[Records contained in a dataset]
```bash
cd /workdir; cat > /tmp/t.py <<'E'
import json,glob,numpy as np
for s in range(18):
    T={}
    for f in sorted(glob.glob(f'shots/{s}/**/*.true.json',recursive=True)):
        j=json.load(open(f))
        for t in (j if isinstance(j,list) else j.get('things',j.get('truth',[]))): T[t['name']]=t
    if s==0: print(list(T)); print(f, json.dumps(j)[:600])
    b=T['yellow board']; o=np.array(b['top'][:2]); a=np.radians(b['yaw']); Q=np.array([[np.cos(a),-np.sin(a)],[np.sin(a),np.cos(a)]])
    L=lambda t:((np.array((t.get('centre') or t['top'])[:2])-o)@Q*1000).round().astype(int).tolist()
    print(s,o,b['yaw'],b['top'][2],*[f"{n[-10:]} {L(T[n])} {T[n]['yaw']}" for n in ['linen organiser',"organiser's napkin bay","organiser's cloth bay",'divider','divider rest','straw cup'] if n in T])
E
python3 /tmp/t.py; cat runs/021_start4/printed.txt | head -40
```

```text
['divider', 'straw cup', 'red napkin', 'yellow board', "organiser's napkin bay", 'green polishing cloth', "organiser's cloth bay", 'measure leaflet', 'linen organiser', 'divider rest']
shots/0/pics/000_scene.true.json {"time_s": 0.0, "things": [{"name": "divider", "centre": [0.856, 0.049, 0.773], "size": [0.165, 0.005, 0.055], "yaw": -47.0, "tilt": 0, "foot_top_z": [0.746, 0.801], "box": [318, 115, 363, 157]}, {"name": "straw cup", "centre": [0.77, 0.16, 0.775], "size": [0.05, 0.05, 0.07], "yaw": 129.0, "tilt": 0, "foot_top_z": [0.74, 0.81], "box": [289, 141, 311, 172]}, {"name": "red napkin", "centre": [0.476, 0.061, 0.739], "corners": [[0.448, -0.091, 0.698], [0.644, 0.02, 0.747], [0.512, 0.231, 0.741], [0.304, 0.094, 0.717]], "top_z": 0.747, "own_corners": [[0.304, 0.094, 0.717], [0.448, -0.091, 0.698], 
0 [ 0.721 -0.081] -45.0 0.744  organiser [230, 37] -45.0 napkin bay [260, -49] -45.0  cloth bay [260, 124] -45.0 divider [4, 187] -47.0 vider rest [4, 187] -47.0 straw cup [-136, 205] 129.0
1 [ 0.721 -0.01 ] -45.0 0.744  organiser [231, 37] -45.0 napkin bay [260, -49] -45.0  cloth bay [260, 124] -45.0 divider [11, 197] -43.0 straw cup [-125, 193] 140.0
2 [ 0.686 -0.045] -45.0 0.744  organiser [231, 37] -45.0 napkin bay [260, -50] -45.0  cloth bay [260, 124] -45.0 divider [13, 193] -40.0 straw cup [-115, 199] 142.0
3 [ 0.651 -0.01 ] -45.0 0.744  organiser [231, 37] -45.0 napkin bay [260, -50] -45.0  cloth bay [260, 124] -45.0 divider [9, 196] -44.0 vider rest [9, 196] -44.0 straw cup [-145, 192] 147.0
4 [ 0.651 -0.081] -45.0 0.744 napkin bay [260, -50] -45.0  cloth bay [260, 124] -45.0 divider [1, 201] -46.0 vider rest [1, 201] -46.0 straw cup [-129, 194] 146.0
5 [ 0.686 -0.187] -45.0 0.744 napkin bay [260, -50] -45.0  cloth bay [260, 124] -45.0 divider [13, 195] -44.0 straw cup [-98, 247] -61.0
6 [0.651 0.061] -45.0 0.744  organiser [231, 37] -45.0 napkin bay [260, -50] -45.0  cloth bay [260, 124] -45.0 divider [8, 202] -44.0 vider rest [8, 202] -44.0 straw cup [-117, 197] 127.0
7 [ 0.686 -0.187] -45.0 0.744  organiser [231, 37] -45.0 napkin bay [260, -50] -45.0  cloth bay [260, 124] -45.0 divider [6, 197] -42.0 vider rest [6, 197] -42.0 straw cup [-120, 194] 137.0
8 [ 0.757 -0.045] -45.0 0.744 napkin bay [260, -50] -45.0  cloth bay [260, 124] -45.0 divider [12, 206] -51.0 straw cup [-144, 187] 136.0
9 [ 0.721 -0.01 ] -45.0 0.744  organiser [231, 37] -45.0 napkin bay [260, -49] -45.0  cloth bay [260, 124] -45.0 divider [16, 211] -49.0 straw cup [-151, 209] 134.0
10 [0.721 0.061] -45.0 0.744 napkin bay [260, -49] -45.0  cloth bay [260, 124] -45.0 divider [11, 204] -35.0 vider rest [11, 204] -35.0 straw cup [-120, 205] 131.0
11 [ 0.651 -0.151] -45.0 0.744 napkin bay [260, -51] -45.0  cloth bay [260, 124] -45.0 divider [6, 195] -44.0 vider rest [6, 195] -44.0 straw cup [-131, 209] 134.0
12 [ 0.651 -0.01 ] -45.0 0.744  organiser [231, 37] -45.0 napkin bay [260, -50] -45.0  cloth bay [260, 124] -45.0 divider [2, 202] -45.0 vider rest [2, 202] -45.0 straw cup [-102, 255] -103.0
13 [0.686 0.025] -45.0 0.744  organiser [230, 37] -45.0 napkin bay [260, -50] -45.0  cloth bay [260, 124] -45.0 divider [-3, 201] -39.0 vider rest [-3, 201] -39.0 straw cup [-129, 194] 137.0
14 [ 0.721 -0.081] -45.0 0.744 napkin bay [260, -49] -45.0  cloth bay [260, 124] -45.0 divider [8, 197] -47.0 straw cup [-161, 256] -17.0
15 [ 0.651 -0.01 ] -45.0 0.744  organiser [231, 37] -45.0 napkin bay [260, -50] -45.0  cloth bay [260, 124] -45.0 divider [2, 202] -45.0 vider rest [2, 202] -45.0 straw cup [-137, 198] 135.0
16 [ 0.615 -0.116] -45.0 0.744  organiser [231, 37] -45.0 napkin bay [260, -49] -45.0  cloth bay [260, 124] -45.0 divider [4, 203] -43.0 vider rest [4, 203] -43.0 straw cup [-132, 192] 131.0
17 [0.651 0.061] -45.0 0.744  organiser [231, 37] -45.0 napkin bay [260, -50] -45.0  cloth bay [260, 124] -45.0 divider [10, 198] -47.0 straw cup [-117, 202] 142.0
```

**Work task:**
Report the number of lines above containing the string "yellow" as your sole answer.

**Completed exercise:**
2